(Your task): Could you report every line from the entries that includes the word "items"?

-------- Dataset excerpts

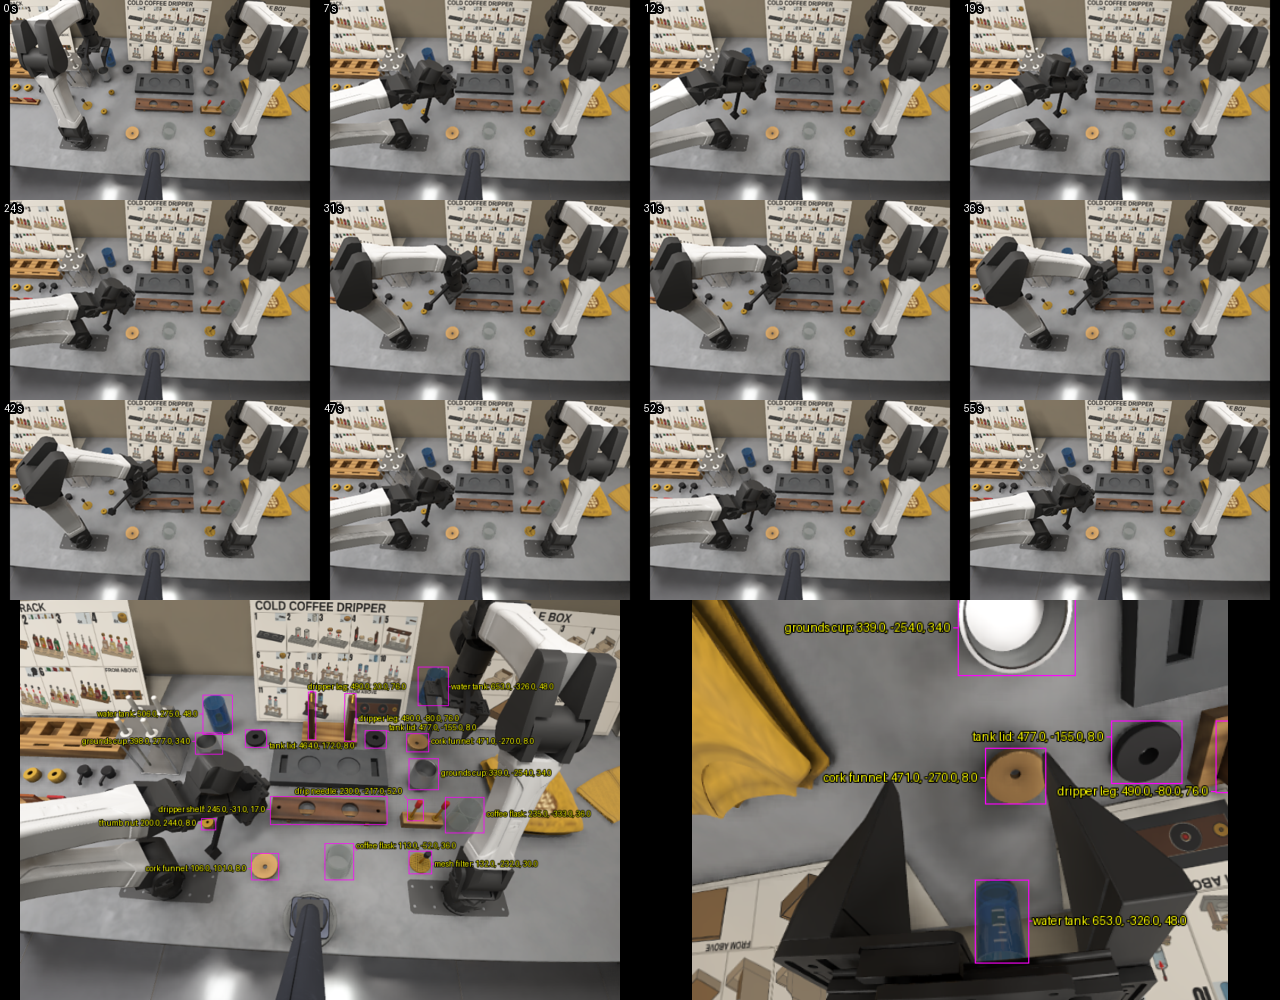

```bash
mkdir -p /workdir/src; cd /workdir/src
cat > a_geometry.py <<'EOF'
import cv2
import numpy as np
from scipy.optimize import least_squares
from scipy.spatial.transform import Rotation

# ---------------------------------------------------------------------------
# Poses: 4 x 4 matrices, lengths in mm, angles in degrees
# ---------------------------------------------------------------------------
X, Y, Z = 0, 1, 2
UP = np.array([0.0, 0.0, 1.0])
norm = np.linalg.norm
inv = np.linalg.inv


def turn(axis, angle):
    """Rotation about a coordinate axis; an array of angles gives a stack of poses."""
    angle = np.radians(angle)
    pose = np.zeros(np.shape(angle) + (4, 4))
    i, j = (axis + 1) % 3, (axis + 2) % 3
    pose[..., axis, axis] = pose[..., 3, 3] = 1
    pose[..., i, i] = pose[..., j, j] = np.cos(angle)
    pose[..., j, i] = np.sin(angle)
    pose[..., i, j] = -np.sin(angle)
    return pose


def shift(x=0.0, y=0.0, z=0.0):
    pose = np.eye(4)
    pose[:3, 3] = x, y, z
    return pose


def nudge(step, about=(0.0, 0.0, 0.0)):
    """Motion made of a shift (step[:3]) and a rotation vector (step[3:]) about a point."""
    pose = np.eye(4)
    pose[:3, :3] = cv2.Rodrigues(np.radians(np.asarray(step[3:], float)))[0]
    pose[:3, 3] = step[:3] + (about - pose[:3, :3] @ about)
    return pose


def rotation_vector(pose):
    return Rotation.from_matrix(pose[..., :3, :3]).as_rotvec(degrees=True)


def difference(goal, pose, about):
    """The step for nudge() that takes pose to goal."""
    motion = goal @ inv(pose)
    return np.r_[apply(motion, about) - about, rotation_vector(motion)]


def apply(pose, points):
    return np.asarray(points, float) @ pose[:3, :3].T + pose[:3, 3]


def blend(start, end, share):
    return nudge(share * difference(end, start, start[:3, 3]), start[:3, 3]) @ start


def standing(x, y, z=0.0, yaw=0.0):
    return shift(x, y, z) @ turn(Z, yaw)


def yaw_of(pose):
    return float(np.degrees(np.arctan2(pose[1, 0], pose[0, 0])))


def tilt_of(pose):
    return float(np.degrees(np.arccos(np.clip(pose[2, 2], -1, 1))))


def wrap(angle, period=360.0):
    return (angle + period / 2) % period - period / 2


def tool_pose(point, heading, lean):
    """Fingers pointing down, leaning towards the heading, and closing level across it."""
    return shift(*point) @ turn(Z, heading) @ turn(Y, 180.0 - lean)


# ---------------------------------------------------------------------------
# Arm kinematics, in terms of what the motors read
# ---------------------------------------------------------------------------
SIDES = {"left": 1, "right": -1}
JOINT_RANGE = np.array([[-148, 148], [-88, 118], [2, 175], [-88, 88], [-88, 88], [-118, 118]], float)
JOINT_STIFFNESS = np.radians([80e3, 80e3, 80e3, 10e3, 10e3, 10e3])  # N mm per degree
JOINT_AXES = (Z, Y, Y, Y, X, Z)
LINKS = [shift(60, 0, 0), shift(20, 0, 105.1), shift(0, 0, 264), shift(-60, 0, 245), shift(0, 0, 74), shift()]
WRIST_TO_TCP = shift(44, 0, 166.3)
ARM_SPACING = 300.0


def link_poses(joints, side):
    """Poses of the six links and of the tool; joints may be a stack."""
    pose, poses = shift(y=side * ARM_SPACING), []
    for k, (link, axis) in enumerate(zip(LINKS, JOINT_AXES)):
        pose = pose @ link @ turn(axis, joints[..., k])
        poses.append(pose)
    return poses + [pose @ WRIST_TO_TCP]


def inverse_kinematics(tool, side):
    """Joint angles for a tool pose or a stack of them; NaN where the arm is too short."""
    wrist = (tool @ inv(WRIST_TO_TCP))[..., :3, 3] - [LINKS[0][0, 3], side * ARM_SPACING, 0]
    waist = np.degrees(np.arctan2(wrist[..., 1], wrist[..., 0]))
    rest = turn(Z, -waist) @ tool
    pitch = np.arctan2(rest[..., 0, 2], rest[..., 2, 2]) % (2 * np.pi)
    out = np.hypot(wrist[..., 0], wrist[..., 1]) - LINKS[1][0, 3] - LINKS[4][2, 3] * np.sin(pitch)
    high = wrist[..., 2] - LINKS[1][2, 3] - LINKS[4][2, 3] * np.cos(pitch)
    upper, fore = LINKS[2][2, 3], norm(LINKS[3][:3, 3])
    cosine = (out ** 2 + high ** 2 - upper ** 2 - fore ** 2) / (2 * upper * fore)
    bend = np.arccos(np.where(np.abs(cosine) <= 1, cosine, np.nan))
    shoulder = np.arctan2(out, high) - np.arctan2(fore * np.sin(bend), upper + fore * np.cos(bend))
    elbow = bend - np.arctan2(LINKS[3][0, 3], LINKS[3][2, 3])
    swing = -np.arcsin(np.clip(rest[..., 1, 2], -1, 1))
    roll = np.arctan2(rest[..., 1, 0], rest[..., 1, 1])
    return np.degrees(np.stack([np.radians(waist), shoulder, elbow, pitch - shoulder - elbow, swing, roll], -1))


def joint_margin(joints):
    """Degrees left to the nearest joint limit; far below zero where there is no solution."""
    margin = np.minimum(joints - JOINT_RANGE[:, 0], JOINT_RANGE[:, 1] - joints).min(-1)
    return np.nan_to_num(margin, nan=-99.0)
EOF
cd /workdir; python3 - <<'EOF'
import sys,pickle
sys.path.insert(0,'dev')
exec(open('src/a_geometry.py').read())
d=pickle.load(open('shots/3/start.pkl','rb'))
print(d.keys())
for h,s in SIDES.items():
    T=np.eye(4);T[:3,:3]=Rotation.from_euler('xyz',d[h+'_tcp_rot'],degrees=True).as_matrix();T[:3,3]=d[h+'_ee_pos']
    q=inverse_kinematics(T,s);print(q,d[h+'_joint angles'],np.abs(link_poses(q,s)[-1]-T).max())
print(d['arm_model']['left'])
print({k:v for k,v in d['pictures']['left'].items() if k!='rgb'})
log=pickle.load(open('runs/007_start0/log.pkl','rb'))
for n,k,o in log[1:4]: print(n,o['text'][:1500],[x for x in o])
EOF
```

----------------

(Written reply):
for h,s in SIDES.items():
print({k:v for k,v in d['pictures']['left'].items() if k!='rgb'})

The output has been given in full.